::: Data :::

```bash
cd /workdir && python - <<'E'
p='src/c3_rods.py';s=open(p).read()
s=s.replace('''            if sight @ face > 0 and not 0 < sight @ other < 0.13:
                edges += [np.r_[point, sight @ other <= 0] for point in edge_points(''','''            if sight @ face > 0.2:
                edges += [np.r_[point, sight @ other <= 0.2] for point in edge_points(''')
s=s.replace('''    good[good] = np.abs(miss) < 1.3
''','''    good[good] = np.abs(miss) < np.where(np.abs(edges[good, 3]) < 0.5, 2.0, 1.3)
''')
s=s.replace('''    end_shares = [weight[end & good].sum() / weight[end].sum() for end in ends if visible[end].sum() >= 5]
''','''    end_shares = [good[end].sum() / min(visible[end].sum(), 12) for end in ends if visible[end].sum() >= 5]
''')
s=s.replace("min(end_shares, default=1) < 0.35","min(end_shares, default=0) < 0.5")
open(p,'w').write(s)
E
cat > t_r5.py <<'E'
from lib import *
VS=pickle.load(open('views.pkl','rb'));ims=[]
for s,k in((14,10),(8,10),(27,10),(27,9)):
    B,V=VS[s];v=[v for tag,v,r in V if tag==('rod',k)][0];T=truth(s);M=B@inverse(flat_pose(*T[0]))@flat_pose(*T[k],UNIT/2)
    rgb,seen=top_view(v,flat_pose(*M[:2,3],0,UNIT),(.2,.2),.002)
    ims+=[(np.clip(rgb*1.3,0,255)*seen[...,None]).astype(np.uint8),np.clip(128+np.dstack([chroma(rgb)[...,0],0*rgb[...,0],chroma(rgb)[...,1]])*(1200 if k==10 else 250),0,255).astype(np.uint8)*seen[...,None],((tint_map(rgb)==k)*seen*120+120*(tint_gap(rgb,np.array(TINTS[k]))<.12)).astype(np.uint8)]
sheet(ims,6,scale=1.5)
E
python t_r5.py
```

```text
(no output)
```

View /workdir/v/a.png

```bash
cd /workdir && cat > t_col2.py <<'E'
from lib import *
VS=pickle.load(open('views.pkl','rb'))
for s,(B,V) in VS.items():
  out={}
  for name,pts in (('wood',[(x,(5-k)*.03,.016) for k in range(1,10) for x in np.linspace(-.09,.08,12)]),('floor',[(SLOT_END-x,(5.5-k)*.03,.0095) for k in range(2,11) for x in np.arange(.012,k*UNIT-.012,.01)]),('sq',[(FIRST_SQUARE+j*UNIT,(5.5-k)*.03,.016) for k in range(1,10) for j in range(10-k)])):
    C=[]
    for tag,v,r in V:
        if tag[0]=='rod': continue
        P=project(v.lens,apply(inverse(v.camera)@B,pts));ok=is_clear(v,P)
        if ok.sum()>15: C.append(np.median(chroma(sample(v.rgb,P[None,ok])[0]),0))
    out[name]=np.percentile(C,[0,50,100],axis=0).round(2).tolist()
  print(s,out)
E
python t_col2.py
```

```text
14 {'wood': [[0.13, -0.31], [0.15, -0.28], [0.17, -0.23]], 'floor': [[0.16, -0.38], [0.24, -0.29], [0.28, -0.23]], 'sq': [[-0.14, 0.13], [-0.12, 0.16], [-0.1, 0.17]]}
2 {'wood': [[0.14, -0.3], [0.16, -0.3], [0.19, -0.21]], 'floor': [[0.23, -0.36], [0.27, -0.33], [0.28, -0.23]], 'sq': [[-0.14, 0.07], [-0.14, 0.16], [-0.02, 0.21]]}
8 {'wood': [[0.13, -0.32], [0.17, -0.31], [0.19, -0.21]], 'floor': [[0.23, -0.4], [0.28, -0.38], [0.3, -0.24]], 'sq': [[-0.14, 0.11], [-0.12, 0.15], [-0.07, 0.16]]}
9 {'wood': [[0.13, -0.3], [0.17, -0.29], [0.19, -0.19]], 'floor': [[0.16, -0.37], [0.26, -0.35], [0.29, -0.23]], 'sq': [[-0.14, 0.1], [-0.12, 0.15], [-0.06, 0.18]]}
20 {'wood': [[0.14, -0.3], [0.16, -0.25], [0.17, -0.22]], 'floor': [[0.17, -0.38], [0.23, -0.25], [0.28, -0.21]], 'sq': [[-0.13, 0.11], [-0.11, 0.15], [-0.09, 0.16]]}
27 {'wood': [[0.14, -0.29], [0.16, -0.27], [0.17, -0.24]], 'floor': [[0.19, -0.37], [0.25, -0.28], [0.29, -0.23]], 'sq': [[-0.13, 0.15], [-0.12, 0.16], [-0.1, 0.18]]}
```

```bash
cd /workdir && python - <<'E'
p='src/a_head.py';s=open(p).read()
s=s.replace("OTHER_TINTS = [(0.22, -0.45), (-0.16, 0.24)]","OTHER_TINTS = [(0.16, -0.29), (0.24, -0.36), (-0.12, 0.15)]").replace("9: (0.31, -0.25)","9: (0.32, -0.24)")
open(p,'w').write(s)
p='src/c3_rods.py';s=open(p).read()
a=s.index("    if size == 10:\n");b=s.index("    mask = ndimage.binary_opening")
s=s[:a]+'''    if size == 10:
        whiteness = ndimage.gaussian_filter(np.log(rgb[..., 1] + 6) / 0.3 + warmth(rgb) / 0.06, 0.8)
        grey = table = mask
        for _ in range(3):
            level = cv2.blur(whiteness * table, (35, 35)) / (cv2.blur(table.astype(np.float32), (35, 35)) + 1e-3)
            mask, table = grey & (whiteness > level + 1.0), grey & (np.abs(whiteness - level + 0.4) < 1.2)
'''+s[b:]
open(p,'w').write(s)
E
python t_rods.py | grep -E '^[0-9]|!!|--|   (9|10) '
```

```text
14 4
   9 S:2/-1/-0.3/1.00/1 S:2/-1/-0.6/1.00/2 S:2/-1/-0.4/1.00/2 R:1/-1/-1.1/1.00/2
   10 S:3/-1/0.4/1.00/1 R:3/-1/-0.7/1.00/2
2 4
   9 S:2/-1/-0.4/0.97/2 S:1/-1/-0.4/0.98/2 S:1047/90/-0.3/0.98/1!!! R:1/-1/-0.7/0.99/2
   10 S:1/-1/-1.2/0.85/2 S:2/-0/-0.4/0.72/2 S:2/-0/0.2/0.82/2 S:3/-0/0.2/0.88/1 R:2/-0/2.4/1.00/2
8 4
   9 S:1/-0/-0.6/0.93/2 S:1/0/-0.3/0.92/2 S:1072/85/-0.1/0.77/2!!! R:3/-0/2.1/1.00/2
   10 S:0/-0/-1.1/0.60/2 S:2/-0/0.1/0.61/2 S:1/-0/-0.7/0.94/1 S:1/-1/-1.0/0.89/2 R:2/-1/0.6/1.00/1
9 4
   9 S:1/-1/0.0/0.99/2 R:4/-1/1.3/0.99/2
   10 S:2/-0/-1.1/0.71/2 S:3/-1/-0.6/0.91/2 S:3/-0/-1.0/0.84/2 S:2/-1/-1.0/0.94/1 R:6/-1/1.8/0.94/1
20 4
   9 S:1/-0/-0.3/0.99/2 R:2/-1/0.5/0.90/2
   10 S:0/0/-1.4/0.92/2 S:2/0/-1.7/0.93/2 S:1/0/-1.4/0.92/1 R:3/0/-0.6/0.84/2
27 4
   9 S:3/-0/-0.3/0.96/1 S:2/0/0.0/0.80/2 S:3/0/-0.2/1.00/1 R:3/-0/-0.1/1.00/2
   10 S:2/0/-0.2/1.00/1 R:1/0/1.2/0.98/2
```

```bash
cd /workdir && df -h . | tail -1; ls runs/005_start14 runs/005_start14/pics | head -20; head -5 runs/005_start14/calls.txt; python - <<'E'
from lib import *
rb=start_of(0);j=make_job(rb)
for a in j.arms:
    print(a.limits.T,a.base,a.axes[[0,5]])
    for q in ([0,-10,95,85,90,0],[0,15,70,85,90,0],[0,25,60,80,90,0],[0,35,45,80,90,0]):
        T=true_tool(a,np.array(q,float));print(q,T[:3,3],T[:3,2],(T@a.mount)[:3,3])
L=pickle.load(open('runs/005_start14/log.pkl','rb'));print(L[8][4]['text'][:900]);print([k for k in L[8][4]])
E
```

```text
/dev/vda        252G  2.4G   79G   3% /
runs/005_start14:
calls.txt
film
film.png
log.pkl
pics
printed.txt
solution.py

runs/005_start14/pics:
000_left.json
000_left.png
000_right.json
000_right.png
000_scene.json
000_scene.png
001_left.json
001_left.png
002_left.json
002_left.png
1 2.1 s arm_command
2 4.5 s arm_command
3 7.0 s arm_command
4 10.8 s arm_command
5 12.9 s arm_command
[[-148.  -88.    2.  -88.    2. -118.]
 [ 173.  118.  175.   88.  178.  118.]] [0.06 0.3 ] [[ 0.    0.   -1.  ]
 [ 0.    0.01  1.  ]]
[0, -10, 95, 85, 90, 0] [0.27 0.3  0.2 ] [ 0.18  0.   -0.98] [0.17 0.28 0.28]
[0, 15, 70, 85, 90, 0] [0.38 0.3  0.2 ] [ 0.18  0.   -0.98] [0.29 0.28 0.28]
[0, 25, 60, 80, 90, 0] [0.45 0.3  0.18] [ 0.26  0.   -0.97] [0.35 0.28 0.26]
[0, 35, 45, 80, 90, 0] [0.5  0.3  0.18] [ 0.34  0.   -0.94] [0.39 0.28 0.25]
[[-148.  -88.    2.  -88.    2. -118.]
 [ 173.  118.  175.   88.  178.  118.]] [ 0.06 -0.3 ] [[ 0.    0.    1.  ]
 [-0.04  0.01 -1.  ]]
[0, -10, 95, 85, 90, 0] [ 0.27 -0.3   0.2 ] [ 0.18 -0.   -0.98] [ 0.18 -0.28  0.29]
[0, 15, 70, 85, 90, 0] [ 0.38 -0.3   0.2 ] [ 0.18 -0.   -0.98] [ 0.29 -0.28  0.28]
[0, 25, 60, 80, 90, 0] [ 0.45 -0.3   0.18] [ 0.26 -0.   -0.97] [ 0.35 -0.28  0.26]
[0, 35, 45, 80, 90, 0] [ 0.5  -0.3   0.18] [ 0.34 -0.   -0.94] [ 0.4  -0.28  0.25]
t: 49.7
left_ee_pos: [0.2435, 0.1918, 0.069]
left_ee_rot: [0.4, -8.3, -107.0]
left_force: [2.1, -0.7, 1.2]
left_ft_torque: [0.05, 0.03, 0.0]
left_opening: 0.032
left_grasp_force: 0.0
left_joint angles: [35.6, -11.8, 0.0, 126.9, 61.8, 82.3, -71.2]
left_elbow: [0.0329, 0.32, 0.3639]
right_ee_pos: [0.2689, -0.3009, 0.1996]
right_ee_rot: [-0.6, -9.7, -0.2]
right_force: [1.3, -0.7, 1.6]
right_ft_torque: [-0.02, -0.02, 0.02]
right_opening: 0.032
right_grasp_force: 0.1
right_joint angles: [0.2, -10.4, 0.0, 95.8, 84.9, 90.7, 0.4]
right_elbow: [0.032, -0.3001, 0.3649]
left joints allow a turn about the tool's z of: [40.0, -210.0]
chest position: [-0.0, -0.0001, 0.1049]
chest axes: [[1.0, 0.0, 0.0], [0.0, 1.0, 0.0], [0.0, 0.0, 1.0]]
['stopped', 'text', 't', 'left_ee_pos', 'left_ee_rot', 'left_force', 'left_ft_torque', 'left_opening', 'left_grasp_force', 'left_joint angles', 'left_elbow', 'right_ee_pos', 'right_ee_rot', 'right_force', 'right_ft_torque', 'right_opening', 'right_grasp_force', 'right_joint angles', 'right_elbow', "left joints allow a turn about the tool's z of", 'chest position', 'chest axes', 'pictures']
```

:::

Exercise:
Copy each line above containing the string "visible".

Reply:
s=s.replace('''    end_shares = [weight[end & good].sum() / weight[end].sum() for end in ends if visible[end].sum() >= 5]
''','''    end_shares = [good[end].sum() / min(visible[end].sum(), 12) for end in ends if visible[end].sum() >= 5]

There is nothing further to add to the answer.